A month after their mother left, their father went around the house and systematically removed every trace of her. Pictures, trinkets, jewellery; everything went into cardboard boxes to go into storage. When Auryn asked if she could keep the ceramic kittens from the mantelpiece, their dad had snapped at her. Auryn was used to being the favourite, being granted every whim, but apparently that was about to change as well.
Franklyn started taking items out of the boxes and setting them aside. Some she studied for a moment then put back. Others she wouldn’t even touch. Her eyes were narrowed, as if she was focusing so hard, she could see nothing except what was right in front of her. Daniela watched her, fascinated and a little worried.
Franklyn glanced into the bin bags of clothes but then shoved them out of the way. She paused over the wooden crucifix that used to hang in the hallway. Daniela had never liked it, with its sad Jesus that watched her every time she left the house. Secretly, she was pleased their father had taken it down. Now, she felt a tinge of regret as Franklyn put it back in the box, tucked securely under a pile of magazines.
At length, Franklyn settled on three objects. A silver-backed hairbrush, a small vanity mirror, and a set of wind chimes, which she had wrapped with newspaper to shut them up.
‘All right.’ Franklyn sat on her heels. ‘That’ll do for a start. You guys pick something to add.’
Daniela and Auryn shuffled closer, on their knees like supplicants. It felt almost like a game. Daniela was tempted to smile, but Auryn was chewing her lip and Franklyn looked as serious as Daniela had ever seen her.
‘What about Stephanie?’ Auryn asked.
‘If she wants to join us, she can,’ Franklyn said. ‘If not, whatever.’
Auryn ran a finger over a string of jade beads. ‘Mum will be upset if she comes home and finds her stuff gone.’
If, she said. Not when. Not anymore.
‘She took everything she wanted to take,’ Franklyn said.
Auryn was more rational than Daniela, able to analyse options and make a choice, even when all choices seemed equally bad. Onto the pile she added the jade beads and the ceramic kittens that her father hadn’t let her take before.

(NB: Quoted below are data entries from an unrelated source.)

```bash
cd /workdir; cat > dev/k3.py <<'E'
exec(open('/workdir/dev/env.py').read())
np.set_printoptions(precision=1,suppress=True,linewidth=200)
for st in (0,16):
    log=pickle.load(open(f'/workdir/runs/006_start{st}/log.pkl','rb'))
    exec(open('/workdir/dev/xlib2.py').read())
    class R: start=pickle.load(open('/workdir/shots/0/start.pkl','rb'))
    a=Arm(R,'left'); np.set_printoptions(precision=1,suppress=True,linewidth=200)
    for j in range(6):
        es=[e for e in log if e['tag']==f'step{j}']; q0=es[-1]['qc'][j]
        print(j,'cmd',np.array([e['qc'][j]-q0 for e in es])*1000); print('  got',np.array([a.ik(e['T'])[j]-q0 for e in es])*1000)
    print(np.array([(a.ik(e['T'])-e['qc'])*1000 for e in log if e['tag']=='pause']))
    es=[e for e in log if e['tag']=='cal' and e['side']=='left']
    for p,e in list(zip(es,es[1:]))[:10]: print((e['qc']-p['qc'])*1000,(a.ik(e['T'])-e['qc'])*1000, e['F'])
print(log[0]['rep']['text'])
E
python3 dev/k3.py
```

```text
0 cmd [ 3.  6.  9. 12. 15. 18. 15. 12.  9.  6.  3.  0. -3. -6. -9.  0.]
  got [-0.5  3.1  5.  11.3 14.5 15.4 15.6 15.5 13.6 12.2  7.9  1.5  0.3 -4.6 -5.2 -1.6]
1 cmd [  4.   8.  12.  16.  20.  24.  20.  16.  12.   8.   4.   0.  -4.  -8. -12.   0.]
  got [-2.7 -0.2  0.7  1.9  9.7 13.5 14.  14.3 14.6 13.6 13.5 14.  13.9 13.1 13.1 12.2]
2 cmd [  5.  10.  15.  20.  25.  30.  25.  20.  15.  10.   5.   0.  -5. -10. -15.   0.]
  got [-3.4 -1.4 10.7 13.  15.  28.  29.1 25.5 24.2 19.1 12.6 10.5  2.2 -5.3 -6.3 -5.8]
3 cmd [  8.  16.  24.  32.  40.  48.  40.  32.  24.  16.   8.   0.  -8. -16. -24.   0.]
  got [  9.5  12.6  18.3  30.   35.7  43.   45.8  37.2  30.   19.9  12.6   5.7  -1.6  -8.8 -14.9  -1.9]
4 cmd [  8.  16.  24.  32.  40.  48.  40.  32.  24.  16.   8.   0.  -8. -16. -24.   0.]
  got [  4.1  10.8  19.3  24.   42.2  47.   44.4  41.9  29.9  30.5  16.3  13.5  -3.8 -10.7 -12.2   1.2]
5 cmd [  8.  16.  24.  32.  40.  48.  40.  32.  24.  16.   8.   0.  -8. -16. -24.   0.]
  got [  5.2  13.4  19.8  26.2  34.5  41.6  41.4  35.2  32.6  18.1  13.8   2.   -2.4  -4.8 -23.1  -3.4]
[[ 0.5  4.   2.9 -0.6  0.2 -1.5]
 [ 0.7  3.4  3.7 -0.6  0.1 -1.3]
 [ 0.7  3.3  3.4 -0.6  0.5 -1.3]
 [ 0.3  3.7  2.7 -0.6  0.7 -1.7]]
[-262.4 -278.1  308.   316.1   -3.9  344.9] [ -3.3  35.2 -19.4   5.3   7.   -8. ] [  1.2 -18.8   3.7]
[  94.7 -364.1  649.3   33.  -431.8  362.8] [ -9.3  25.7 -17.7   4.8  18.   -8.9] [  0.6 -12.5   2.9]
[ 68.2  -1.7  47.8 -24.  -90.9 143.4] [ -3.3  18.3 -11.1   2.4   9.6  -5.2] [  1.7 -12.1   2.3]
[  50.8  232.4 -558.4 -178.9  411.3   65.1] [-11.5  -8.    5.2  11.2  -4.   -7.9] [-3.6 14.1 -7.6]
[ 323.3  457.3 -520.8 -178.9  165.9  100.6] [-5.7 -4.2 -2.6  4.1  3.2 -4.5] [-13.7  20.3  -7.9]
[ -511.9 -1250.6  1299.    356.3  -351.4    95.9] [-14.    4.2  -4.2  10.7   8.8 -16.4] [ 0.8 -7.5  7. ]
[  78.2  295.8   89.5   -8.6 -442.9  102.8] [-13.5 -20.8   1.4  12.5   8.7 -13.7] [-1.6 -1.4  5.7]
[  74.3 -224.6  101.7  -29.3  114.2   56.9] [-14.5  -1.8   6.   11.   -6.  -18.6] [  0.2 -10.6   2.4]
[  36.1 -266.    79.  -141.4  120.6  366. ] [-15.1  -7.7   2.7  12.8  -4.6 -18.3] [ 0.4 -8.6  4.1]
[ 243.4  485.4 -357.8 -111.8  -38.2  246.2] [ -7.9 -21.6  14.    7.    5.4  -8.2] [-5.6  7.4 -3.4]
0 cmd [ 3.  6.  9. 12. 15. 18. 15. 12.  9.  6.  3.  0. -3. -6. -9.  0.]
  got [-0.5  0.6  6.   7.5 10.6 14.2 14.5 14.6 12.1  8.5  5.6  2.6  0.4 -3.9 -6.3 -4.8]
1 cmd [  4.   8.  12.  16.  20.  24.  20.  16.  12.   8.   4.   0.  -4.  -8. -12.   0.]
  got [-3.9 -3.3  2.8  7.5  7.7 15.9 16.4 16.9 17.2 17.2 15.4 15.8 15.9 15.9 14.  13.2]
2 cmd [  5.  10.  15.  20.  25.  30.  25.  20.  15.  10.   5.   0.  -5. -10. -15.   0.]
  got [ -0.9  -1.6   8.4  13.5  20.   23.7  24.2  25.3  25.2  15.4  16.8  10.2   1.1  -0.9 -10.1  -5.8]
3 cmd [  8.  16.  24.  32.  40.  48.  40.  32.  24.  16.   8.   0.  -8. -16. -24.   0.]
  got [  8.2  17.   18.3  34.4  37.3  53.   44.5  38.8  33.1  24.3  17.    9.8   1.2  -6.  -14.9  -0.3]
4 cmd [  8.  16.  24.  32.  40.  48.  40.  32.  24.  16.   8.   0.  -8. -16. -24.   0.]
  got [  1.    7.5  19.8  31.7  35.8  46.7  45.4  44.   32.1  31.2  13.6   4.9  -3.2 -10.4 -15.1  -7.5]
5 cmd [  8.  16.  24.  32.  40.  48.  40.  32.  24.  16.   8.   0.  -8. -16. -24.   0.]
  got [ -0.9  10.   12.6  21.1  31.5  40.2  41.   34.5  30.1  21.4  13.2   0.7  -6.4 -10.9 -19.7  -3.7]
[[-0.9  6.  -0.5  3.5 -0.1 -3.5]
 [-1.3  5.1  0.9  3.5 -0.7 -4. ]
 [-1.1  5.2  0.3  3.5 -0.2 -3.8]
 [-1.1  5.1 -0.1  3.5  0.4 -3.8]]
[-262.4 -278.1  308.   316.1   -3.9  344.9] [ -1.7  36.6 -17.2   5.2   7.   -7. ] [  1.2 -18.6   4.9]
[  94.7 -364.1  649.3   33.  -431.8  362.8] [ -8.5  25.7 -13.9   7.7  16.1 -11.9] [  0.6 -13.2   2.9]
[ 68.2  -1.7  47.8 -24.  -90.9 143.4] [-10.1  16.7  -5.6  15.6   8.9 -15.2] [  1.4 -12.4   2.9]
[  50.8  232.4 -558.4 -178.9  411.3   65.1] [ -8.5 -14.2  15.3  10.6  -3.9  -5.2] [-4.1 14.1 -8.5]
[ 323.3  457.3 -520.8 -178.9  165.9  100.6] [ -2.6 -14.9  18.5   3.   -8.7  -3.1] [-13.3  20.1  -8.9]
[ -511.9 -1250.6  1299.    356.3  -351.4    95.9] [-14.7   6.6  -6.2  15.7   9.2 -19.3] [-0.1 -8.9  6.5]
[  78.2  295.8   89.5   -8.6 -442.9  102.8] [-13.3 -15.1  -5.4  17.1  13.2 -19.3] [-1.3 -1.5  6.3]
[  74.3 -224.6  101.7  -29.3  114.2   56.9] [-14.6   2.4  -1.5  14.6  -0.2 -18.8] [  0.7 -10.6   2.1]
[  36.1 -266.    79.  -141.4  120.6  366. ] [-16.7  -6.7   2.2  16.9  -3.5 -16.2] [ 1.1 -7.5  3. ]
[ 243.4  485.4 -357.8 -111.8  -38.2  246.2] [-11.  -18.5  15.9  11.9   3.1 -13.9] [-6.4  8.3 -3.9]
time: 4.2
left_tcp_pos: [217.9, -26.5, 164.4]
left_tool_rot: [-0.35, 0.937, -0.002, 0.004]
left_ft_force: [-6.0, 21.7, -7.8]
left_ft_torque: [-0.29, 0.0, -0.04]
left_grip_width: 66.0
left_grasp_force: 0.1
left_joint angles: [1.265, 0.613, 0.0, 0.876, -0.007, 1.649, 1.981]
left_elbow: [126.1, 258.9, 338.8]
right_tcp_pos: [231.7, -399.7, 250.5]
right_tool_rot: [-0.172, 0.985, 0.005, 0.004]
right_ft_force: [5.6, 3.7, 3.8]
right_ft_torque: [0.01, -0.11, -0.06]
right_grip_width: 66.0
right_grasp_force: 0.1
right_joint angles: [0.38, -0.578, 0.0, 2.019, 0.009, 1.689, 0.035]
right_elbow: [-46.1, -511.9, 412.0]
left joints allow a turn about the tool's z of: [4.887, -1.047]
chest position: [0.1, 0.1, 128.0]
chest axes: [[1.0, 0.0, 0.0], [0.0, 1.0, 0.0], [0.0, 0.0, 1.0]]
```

Franklyn gave her a gentle look. The whole family was gentle with Auryn, as if she was the most likely to break. Except Stephanie – Stephanie treated Auryn like everyone else, with barely concealed impatience. ‘Whatever you pick isn’t coming back,’ Franklyn said.
‘I know that,’ Auryn said. She set the cats down next to the jade beads, turning the ornaments so they sat parallel to the hairbrush.
Daniela pulled out a handful of bracelets and laid them on the floor so she could study them. On an intellectual level, Daniela knew the jewellery was pretty, but other than that it held little fascination. She’d never developed an enthusiasm for dressing up like most of the people at school.
Maybe she had her sisters to blame for her rough appearance. Franklyn had no tolerance for posh clothes or nice shoes, which she just wrecked anyway. Stephanie was entirely practical. At sixteen, she was in the midst of another growth spurt, and wore whatever fit her frame. Auryn had been getting their hand-me-downs for years, giving her a mismatched style that she was rapidly losing patience with. Daniela sometimes looked at her sisters, then at the girls from school, and wondered where she fit in.
No, she wouldn’t take the bracelets. Daniela couldn’t remember her mother wearing them anyway.
She looked for something else. It was a delicate balance, choosing objects that reminded her of her mother, whilst also being something she wanted rid of. Should she take a cheap and nasty item, like the plastic clip-on earrings that even her mother had hated? Or something expensive, like the vintage satchel, to show how angry she was?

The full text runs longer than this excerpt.